XHTML – Kicking And Screaming Into The Future

XHTML, the standard was first released in 2000. About five years later we begin to major websites revised to use this standard to see. Even the favorite scapegoat of the compliance standards of scholarship, Microsoft, presents their primary homepages, msn.com and microsoft.com in XHTML. Standards compliant XHTML sites are still the minority. The reason is simple. When the W3C released the new standard, the rest of the web running on HTML not cease to function. Nor will the rest of the Internet, written in various flavors of HTML, cease to function any time soon.Without urgent need to meet the new standard, designers continue to old, familiar methods. These methods will perform in any modern browser, so why switch?

These feelings are similar to those I experienced. A sort of “if it is not broke do not fix it” mentality sets in. Whether HTML was “broken” or not is another argument. To the casual Internet user, their standards are fairly direct. If a site displays without noticeable error and functions to their satisfaction, these standards are met.What additional steps the browser took to make such display possible is irrelevant to most users. This kind of mentality is difficult to overcome designers accustomed to their old methods.

Technical obstacles to adopting XHTML may be quite steep, especially as regards large, existing websites with complex scripting. But the time may eventually come where yesterday’s “good” HTML is little more than an ancient language, unable to be interpreted by modern electronic devices. Whether one agrees with the direction the W3C takes in the development of HTML is irrelevant, you’re just along for the ride. With some perseverance, getting the hang of XHTML is possible. In form, it’s not that different from HTML as Japanese is from English. Knowing HTML has a basic knowledge of the language, it is simply a matter of learning a particular dialect. Even an original no-sayer such as myself managed to do it.

Benefits of XHTML
There are two major advantages to using XHTML. First is the strict nature of valid XHTML documents. ”Valid” documents contain no errors. Documents with no errors easier to decompose by a browser. Although the time savings is negligible, although from the perspective of the human user believes there is a greater efficiency to the performance of the browser. Most modern browsers will function well in what is commonly referred to as “quirks” mode, where, in the absence of an on-page information on the nature of HTML they are reading, present a “best guess” representation of a page. The quirks mode will also forgive many errors in the HTML. Modern browsers installed on your home computer have the luxury of size and power to deal with these errors. When browser technology makes the jump to other devices may not have the size and strength to be so forgiving. This is where the strict, valid documents demanded by the XHTML standard become important.
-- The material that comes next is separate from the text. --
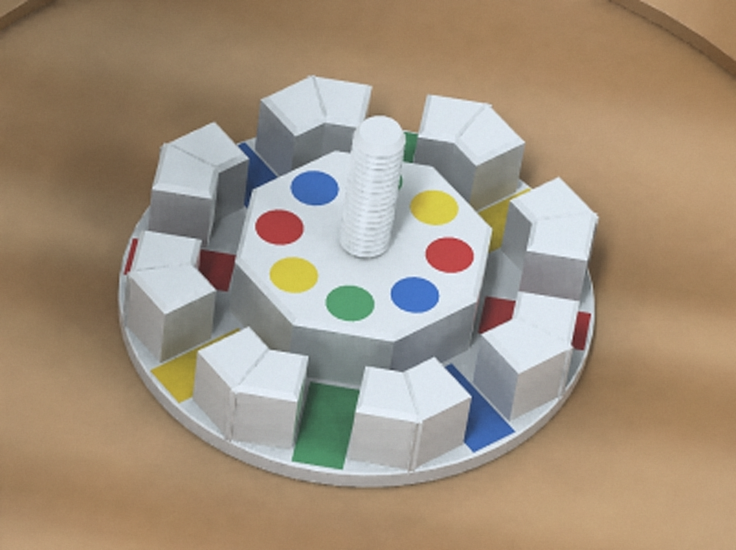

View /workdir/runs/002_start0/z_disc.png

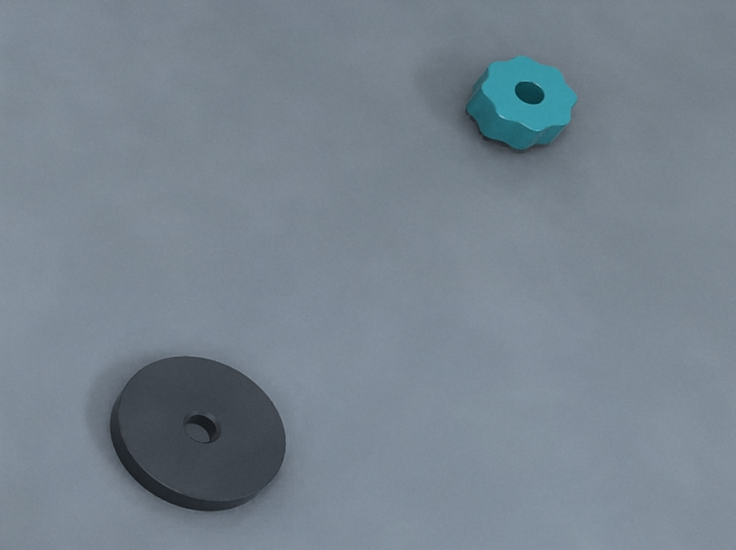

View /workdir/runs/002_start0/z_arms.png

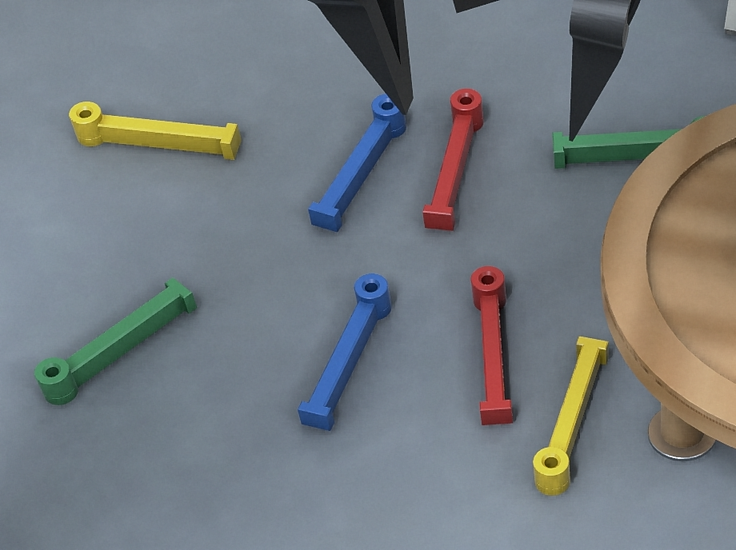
The second advantage is in the code itself, which is cleaner and more compact than common, “table” based layout in HTML.Although XHTML retains table functionality, the standard makes clear tables are not to be used for page layout or anything other than displaying data in a tabular format. This is usually the primary obstacle most designers have with moving to XHTML. The way many designers have come to rely on the layout and organize their pages is now taboo. Simple visual inspection of XHTML code reveals how light and efficient as compared to a table based HTML layout. XTHML uses Cascading Style Sheets (CSS), which when called externally, remove virtually all styling information from the XHTML document itself. This creates a document focused solely on the content.

XHTML makes use of “div” tags to define content areas. How these “divisions” are displayed is controlled by CSS. This is known as CSS-P, or CSS positioning. Trading in “table” tags for “divs” can be difficult. Learning a new way of accomplishing an already familiar task is generally difficult. Such as learning a different design program or image editor, frustration can be constant.Looking at “divs” as a kind of table cell might be useful, though not completely right. As required by the XHTML standard, always ensure that there is a DOCTYPE definition at the top of the document. This is not only required by the standard, but it will force Internet Explorer 6, currently the most common browser, to its “standards compliance” mode. IE6 and Firefox, both operating in standards compliance mode will display XHTML in much the same way. Not identical, but much better than IE6 operating in quirks mode. Learning how to iron the final differences between displays is the final obstacle and can be a bit of tweaking in the CSS.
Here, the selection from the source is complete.